Monthly values can be noisy so the are often smoothed via a unweighted (runave_n, runave_n_Wrap) or weighted running average (wgt_runave_n, wgt_runave_n_Wrap). For the latter, the filwgts_lanczos function may be used to create a set of weights that have characteristics specified by the user.

Note that calculated index values may differ from those at various web sites. Commonly, the reason is that different data sets were used. Each dataset was created via different methodologies and source datasets. It is unlikely that the derived indices will differ in any substantive way.

The Climate Data Guide provides links and descriptions to selected climate indices.

indices_nino_1.ncl: Read sea surface temperatures for a selected region and time period from a netCDF file. Compute a climatology for a specified base period; create anomalies from the base climatology ; average all the anoamlies to create an area averaged time series; create a standardized time series by dividing the raw anomalies by the period standard deviation.

indices_oni_1.ncl: NOAA's operational definitions of El Niño and La Niña conditions are based upon the Oceanic Niño Index [ONI]. The ONI is defined as the 3-month running means of SST anomalies in the Niño 3.4 region [5N-5S, 120-170W]. The anomalies are derived from the 1971-2000 SST climatology.

The Niño 3.4 anomalies may be thought of as representing the average equatorial SSTs across the Pacific from about the dateline to the South American coast. To be classified as a full-fledged El Niño and La Niña episode the ONI must exceed +0.5 [El Niño] or -0.5 [La Niña] for at least five consecutive months.

indices_soi_1.ncl: Read ascii (text) files containing station sea level pressures from Tahiti and Darwin. Compute the Southern Oscillation Index (SOI) signal and noise values. Make 3 plots for illustration: (a) a standard panel plot; (b) the plots 'attached'; and, (c) a plot showing all SOI greater than plus/minus one standard deviation.

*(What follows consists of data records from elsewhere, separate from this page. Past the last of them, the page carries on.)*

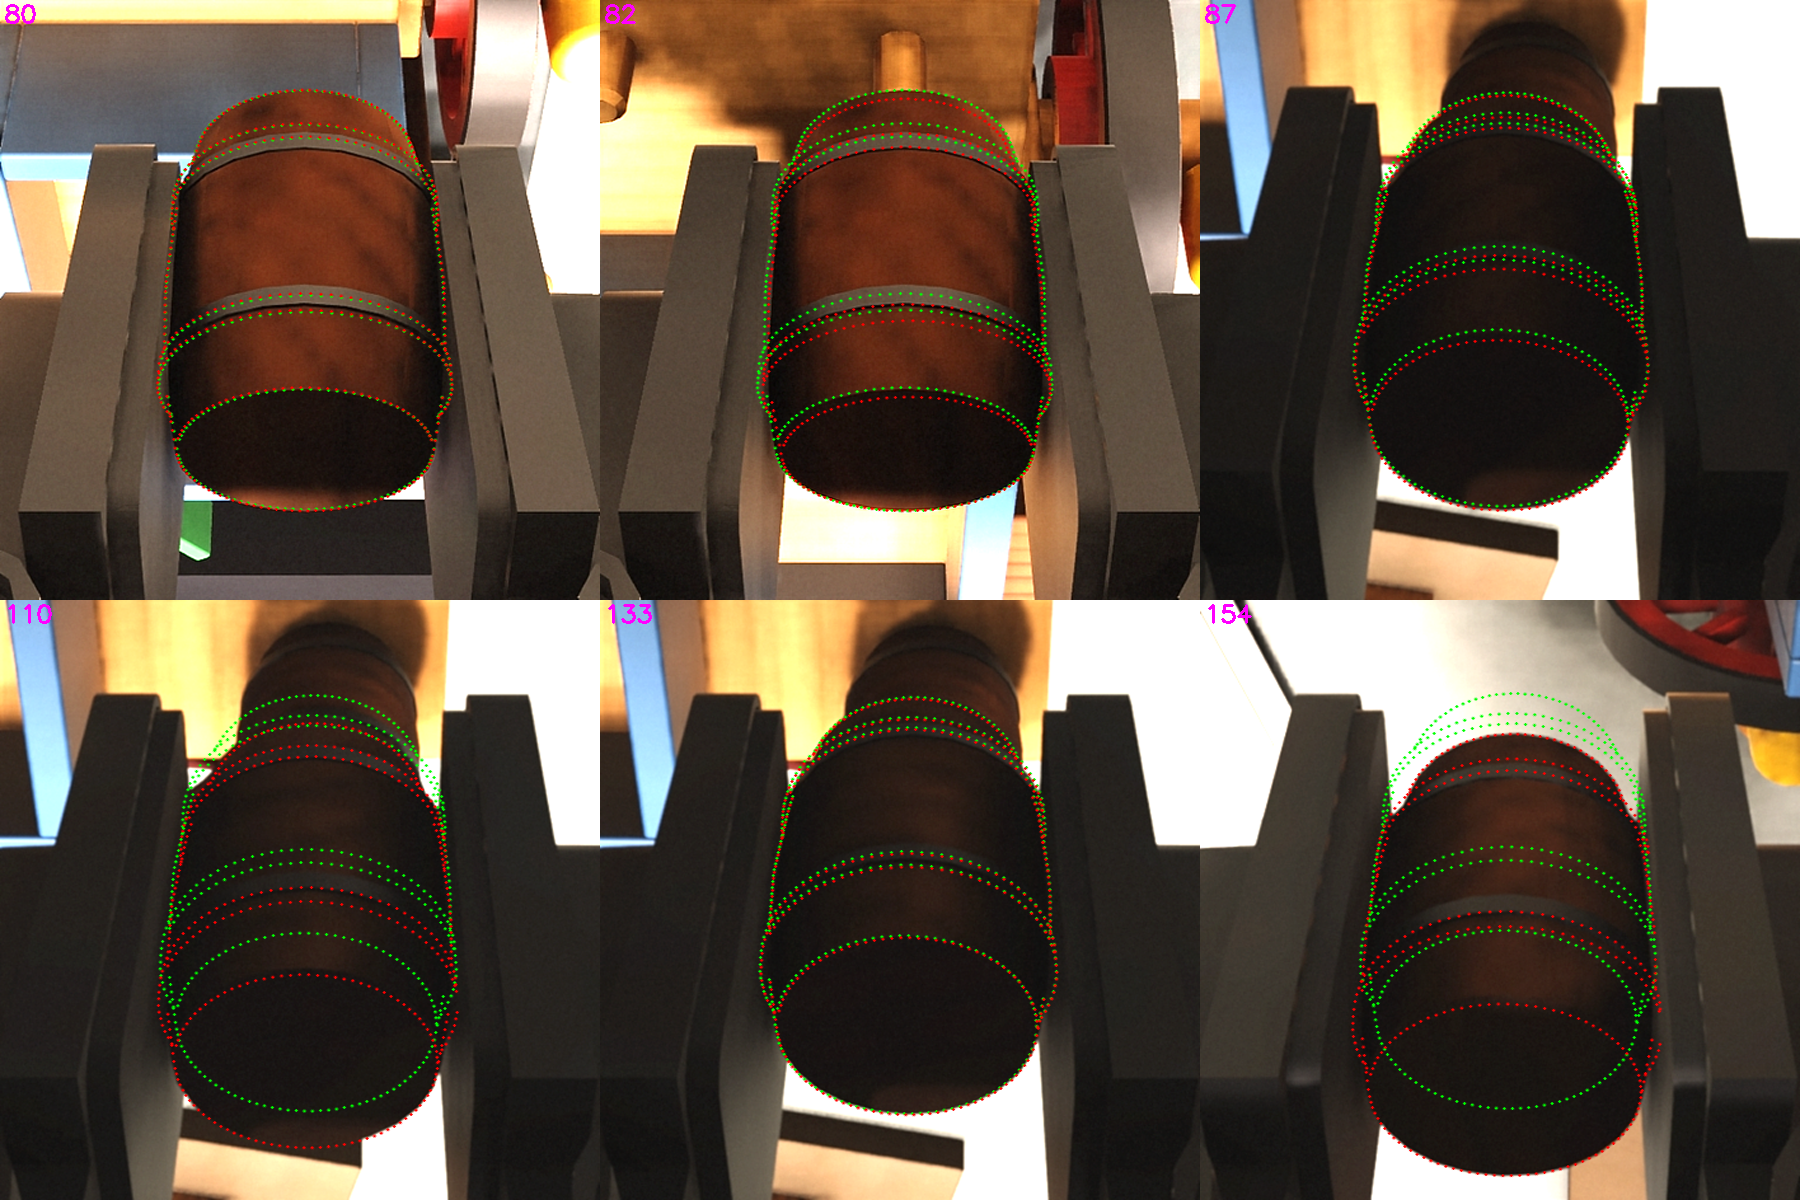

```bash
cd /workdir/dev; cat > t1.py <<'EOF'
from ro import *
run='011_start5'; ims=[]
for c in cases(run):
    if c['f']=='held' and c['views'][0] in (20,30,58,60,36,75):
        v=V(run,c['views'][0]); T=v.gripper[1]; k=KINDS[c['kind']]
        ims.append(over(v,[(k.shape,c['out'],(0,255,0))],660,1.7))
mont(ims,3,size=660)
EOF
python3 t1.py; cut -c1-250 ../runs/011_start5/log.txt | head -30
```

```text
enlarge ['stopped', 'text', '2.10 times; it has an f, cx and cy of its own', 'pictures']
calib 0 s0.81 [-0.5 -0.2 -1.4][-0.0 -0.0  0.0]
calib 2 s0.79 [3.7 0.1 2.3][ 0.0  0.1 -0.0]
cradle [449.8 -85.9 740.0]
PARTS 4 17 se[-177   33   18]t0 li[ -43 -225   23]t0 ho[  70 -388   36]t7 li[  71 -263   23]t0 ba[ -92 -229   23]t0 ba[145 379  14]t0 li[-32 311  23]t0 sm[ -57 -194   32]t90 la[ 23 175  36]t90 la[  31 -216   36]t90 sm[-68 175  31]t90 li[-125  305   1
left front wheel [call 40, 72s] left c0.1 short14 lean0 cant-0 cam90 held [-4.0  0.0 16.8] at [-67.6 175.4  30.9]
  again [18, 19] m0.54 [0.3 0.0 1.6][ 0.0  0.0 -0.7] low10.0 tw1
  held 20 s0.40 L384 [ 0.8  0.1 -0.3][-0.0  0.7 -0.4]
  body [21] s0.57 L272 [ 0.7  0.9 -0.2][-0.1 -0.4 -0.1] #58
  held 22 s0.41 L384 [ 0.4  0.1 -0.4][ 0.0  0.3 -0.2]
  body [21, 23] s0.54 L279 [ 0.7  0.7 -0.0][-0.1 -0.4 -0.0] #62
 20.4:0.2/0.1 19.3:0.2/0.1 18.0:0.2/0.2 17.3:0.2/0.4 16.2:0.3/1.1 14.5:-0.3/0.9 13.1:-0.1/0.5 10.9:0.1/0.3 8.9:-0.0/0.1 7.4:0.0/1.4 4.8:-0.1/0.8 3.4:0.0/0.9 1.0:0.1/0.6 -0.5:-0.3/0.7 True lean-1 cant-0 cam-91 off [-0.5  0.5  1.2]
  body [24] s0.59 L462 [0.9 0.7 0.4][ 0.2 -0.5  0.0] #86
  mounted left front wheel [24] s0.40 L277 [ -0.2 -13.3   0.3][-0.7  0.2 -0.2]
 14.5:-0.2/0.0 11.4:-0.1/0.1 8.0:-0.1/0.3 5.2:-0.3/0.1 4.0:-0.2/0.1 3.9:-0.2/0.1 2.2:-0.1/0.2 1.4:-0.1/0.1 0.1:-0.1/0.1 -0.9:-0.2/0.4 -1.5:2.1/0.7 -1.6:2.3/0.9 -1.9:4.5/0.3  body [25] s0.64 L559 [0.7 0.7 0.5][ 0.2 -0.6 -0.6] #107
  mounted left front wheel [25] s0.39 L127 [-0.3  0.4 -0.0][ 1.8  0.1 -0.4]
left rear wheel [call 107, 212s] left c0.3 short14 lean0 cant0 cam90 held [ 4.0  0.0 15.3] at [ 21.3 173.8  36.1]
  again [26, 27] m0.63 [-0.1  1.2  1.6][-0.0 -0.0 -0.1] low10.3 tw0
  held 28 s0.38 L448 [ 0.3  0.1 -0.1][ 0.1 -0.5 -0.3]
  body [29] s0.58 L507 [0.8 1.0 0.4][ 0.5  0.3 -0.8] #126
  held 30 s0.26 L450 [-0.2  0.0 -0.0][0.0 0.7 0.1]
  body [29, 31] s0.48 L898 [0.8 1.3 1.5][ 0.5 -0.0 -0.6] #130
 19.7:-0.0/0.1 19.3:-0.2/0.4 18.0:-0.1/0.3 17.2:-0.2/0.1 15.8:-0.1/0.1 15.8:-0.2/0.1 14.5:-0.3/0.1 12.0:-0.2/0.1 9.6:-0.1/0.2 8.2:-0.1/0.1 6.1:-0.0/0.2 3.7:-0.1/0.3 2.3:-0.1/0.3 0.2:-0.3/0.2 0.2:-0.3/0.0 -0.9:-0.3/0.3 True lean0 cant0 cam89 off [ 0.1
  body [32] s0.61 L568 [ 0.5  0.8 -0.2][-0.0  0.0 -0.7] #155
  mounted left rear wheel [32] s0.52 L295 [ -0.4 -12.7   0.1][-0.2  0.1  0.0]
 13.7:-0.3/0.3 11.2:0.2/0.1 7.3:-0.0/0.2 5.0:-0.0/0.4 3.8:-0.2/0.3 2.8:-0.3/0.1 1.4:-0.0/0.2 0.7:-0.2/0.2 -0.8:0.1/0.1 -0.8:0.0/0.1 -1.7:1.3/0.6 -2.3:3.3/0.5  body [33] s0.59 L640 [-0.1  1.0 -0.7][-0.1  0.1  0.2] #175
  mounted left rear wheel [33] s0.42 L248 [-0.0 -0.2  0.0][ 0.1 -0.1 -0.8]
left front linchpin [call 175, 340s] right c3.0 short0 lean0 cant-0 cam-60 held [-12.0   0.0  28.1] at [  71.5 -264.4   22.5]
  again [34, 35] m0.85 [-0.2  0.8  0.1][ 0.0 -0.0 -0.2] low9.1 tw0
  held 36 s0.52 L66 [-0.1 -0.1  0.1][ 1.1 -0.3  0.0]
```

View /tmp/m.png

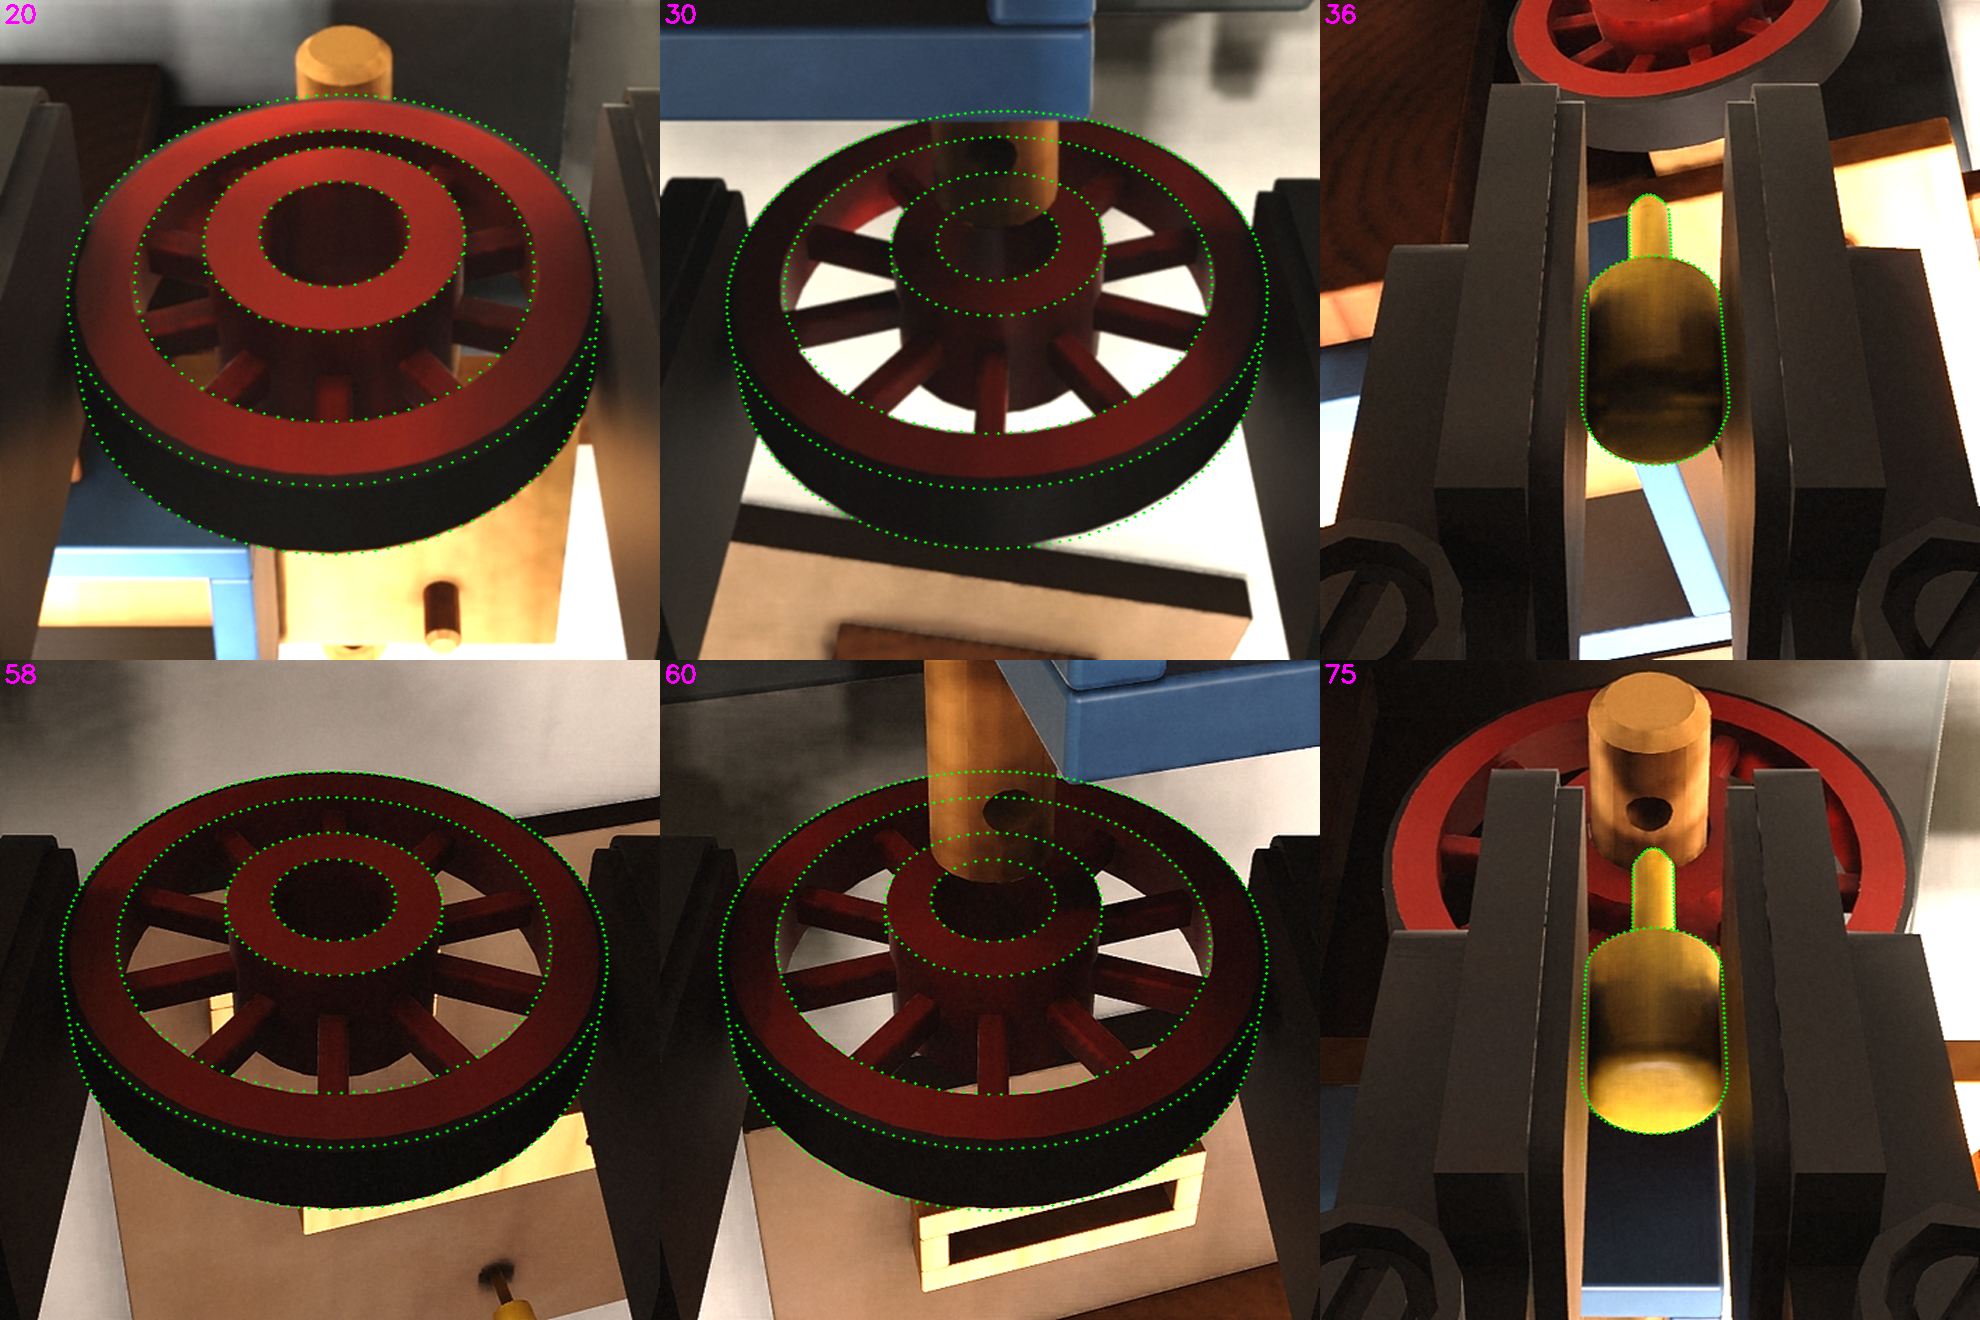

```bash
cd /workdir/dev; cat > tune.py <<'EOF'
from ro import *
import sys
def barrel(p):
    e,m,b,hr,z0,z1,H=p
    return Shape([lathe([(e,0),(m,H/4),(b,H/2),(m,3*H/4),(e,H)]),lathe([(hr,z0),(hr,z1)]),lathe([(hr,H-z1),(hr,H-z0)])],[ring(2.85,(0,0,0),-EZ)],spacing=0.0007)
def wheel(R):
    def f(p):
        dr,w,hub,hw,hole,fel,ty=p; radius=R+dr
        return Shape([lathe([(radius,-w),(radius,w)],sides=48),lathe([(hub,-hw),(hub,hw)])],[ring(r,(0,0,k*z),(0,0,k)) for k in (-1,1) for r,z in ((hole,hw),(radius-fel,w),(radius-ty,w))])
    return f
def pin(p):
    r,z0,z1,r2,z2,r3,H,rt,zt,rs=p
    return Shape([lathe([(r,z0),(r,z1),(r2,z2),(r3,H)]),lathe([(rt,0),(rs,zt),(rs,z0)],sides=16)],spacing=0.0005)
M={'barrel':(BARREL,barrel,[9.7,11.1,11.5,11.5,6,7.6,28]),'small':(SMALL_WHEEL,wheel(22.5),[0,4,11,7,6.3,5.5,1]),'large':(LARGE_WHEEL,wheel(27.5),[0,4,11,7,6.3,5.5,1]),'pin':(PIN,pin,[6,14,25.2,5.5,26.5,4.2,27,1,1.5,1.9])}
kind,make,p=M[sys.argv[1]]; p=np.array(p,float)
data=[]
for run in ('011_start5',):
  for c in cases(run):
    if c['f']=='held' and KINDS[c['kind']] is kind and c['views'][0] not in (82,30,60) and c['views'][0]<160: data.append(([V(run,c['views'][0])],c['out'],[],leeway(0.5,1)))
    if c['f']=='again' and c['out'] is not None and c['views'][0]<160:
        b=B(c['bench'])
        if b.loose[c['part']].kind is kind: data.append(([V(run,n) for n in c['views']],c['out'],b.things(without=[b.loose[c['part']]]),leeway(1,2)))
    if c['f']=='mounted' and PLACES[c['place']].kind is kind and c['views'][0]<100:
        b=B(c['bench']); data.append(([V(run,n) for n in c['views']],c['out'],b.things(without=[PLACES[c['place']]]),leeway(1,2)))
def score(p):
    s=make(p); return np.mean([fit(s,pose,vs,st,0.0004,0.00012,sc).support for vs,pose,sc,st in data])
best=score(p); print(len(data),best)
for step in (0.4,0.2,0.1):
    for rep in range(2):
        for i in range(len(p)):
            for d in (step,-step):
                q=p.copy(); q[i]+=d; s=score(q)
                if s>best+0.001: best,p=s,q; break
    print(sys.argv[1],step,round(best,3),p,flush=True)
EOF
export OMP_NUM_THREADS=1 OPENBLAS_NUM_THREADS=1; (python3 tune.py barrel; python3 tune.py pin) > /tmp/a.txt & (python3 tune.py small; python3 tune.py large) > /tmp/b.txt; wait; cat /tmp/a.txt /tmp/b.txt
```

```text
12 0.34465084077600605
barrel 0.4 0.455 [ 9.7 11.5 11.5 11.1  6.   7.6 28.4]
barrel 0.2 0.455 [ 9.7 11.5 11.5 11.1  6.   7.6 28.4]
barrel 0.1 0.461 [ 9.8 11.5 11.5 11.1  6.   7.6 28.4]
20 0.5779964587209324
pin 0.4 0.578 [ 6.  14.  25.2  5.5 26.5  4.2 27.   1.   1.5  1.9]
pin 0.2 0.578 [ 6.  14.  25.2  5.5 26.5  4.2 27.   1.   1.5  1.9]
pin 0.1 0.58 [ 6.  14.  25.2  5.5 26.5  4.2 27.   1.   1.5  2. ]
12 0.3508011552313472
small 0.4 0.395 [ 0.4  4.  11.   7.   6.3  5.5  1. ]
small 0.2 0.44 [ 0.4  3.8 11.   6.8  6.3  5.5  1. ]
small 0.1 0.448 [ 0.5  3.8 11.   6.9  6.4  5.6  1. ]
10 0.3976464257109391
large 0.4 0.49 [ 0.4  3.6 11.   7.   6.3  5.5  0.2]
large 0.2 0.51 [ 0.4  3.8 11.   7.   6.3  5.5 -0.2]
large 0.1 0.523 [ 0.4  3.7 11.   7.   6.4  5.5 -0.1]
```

indices_soi_2.ncl: Read gridded sea level pressure from the 20th Century Reanalysis; use proxy grid points near Tahiti and Darwin to construct an SOI time series spanning 1950-2010; perform lag-0 correlations between the SOI and SLP; SOI and temperature; and, SOI and preciptation. The later uses the GPCP data which spans 1979-2010. To more clearly delineate the main pattern structure correlations between, -0.1 and +0.1 were set to _FillValue.

FYI: The linear correlation between the station based SOI (previous example) and the SOI derived from the 20th Century Reanalysis for the 1950-2010 period is 0.96.

spi_1.ncl: Read Boulder, CO monthly precipitation and compute the SPI for different run lengths. Plot the time series.
spi_2.ncl: Read the monthly Global Precipitation Climatology Project (GPCP) spanning 1979-2010 and compute the SPI for 12 and 24 month run lengths. Plot two arbitrarily selected maps.
index_amo_1.ncl: Create the Atlantic Multi-decadal Oscillation (AMO) index (signal). Optionally, output a netCDF file and/or simple ascii files and a with assorted time series.

With appropriate script changes, any SST data set can be used. This example uses the Hurrell et al (2008). The file containing the SST data may be downloaded from:


    ftp ftp.cgd.ucar.edu
    anonymous
    email
    cd archive/SSTICE
    prompt 
    ls
    get MODEL.SST.HAD187001-198110.OI198111-201703.nc.gz
    quit

The 'gzip -d ' command must be used prior to use (gzip'd file size is > 270MB ]. The file is updated once per year. Hence, the last 'yyyy03' may change.